ROS/redox signaling regulates bone turnover in an age-specific manner in female mice

Authors: MERCER, KELLY - Arkansas Children'S Nutrition Research Center (ACNC); SUVA, LARRY - University Arkansas For Medical Sciences (UAMS); Badger, Thomas - Arkansas Children'S Nutrition Research Center (ACNC); CHEN, JINRAN - Arkansas Children'S Nutrition Research Center (ACNC); RONIS, MARTIN - Arkansas Children'S Nutrition Research Center (ACNC)

Submitted to: Journal of Bone and Mineral Research
Publication Type: Abstract Only
Publication Acceptance Date: 7/1/2012
Publication Date: 1/10/2013
Citation: Mercer, K., Suva, L., Badger, T.M., Chen, J., Ronis, M.J. 2013. ROS/redox signaling regulates bone turnover in an age-specific manner in female mice [abstract]. Journal of Bone and Mineral Research. 27(Issue Supplement 1):http://www.asbmr.org/Meetings/PastAnnualMeetings.aspx.

Interpretive Summary:

Technical Abstract: In bone, oxidant signaling through NADPH oxidase (NOX)-derived reactive oxygen species (ROS) superoxide and/or hydrogen peroxide appears to be an important stimulus for osteoclast differentiation and activity.
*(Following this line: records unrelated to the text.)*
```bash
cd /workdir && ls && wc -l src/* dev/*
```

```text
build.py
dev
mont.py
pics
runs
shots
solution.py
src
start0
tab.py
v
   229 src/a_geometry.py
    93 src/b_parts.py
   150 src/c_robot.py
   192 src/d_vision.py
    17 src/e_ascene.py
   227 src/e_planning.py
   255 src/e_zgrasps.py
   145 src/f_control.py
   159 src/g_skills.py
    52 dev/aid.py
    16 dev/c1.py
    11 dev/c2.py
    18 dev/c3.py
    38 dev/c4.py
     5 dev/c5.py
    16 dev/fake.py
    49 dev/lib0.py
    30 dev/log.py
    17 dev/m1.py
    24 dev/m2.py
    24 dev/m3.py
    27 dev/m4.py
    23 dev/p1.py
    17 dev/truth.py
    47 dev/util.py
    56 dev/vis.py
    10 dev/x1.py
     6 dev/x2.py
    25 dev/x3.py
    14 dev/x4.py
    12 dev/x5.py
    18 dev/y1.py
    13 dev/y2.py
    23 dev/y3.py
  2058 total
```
ROS signaling has been suggested to increase RANKL mRNA and protein expression, thus enhancing osteoclastogenic RANKL-RANK signaling between osteoblasts and osteoclast precursors. We have previously demonstrated that chronic alcohol abuse (EtOH) generates excess Nox-dependent ROS in osteoblasts, which functions to inhibit bone formation through impairment of Wnt signaling, and increases osteoclastogenesis by stimulating RANKL-RANK signaling. These effects can be blocked by the dietary antioxidant N-acetylcysteine and the pan-Nox inhibitor DPI. In the current study we utilized a well-described transgenic C57Bl/6J mouse strain that over-expresses human catalase (TgCAT) in all tissues to see if limiting excess hydrogen peroxide production in bone would protect against EtOH-mediated bone loss. MicroCT analysis of chow fed TgCAT mice at 6 wks revealed an osteopetrotic phenotype, increased %BV/TV, number and decreased spacing, p<0.05. Six-wk-old, wild-type (WT) and TgCAT female mice were then given rodent chow ad libitum, or pair-fed (PF) liquid diets with 0% or 30% EtOH calories for 8 weeks. In WT mice at age 14 weeks, PF had no effect on bone parametrers relative to ad libitum chow feeding, but EtOH-feeding significantly reduced trabecular %BV/TV, and number and increased spacing in tibial bone, p<0.05. EtOH consumption also decreased cortical cross-sectional area and thickness (p<0.05) in WT mice compared to PF controls, p<0.05. At 14 wks, we observed significant reductions in %BV/TV, and number, and increases in spacing and thickness in ad libitum chow fed and in PF TgCAT mice compared to WT chow fed and PF mice, p<0.05, suggestive of an osteoporotic phenotype associated with TgCAT overexpression later in development. EtOH-feeding had no further effect on bone parameters in TgCAT mice. In conclusion, over-expression of human catalase in TgCAT mice produced significantly greater bone mass than WT mice at 6 wks and lower bone mass at 14 wks. EtOH-feeding resulted in reductions in trabecular and cortical bone in WT mice but no additional reductions in trabecular or cortical bone parameters in TgCAT mice. These data suggest that ROS/redox signaling regulates bone turnover in an age-dependent fashion.